Vice President Mike Pence on Wednesday demanded that Trump supporters who stormed the Capitol immediately evacuate the building, taking a harder line against the rioters than the president and others in the White House.
"The violence and destruction taking place at the US Capitol Must Stop and it Must Stop Now. Anyone involved must respect Law Enforcement officers and immediately leave the building," Pence wrote on Twitter.
"Peaceful protest is the right of every American," he continued, "but this attack on our Capitol will not be tolerated and those involved will be prosecuted to the fullest extent of the law."
The vice president’s statement diverges from the president’s tweets about the chaos, in that Pence explicitly urged the Trump supporters to leave the Capitol.
The breach took place on Wednesday afternoon, amid Congress’ certification of President-elect Joe Biden’s Electoral College victory.
Pence, who was presiding over the proceedings in the Senate, was rushed out of the chamber, and images from the House appeared to show an armed standoff at that chamber’s front door. Both the House and Senate were both forced into lockdown.
Earlier Wednesday, Trump encouraged his supporters at a rally outside the White House to march on the Capitol. He told them that "you’ll never take back our country with weakness," and that "you have to show strength." Rudy Giuliani, the president’s personal attorney who spoke before Trump, told rallygoers "let’s have trial by combat."

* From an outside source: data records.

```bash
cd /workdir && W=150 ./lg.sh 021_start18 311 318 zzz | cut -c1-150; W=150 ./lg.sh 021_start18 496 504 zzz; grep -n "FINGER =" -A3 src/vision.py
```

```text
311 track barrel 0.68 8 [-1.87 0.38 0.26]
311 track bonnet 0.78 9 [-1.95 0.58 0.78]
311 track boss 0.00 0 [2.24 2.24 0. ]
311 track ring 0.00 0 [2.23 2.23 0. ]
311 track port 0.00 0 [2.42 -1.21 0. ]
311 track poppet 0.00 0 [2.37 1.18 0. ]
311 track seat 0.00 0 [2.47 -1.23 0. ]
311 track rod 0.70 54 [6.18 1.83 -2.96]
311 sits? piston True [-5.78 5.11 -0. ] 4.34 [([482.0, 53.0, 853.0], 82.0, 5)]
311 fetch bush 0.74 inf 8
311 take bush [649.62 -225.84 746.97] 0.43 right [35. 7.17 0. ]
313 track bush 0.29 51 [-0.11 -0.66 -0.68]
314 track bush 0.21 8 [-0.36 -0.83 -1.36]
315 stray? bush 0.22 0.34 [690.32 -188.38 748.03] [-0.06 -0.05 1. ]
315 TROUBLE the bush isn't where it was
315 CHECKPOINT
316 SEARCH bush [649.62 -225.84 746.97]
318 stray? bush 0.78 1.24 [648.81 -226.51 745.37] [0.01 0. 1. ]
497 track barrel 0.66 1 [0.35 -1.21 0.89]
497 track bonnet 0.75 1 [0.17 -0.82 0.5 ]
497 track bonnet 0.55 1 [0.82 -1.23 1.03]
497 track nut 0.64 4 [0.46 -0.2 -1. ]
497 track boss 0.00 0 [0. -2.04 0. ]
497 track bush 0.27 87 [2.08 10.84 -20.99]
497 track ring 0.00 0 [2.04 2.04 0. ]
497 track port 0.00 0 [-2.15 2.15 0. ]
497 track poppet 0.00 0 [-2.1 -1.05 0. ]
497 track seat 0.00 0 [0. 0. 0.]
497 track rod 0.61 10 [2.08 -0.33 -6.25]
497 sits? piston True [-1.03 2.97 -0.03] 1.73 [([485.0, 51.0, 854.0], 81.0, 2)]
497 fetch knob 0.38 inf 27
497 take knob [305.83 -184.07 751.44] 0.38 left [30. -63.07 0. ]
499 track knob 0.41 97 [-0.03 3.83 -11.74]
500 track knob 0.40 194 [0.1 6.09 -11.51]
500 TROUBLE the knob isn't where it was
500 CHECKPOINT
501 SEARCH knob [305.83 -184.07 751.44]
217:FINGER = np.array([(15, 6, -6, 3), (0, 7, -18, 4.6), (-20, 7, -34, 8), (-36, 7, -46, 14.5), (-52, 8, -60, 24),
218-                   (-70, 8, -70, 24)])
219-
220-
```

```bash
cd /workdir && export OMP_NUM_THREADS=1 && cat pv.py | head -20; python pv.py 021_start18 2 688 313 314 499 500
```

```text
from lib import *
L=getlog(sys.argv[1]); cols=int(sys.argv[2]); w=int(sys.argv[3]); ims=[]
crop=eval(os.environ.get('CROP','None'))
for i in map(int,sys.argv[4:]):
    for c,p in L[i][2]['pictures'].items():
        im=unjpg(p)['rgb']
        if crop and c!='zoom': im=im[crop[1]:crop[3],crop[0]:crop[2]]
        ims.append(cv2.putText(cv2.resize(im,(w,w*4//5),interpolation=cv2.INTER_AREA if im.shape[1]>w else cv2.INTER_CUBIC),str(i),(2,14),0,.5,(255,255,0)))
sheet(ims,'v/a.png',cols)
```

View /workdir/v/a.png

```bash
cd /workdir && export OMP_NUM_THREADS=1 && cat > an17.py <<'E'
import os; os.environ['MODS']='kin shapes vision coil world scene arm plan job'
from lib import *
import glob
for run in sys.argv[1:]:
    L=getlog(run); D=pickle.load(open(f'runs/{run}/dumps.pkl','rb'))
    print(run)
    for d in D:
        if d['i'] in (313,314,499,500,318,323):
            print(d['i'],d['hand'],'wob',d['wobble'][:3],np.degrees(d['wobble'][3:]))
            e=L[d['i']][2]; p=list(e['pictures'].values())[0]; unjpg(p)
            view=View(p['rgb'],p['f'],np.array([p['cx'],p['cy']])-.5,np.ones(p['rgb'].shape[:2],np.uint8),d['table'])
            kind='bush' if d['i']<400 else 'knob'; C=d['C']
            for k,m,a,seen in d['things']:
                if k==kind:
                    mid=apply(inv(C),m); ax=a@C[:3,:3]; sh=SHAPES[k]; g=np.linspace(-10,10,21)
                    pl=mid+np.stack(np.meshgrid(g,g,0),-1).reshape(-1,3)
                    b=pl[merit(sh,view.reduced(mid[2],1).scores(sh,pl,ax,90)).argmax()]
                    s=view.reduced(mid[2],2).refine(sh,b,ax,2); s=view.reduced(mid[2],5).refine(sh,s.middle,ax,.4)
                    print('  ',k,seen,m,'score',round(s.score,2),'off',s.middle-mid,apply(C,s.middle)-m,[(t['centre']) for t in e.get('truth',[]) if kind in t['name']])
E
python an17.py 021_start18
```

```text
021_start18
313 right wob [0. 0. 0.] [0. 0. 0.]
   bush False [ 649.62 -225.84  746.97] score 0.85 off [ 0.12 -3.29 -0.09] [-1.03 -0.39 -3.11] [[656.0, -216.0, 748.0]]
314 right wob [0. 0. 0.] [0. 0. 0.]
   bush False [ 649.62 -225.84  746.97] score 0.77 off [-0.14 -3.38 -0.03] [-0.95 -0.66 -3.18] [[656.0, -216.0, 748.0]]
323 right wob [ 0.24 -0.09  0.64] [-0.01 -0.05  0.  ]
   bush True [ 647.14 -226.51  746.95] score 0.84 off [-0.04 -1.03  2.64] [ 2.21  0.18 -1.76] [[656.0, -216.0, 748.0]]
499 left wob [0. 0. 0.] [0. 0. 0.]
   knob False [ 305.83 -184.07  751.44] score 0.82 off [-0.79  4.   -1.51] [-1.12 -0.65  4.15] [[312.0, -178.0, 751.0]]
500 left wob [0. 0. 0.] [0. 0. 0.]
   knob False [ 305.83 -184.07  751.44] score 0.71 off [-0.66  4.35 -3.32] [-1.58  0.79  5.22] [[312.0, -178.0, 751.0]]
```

As the violence escalated, Trump first tweeted an attack at Pence for not aiding his effort to overturn the election results. He later followed up with another post that did not order his supporters to vacate the Capitol complex.
“Please support our Capitol Police and Law Enforcement,” Trump wrote. “They are truly on the side of our Country. Stay peaceful!”
In a third tweet, Trump asked "for everyone at the U.S. Capitol to remain peaceful. No violence!"
White House press secretary Kayleigh McEnany also tweeted that at Trump’s direction, National Guard officers were "on the way along with other federal protective services."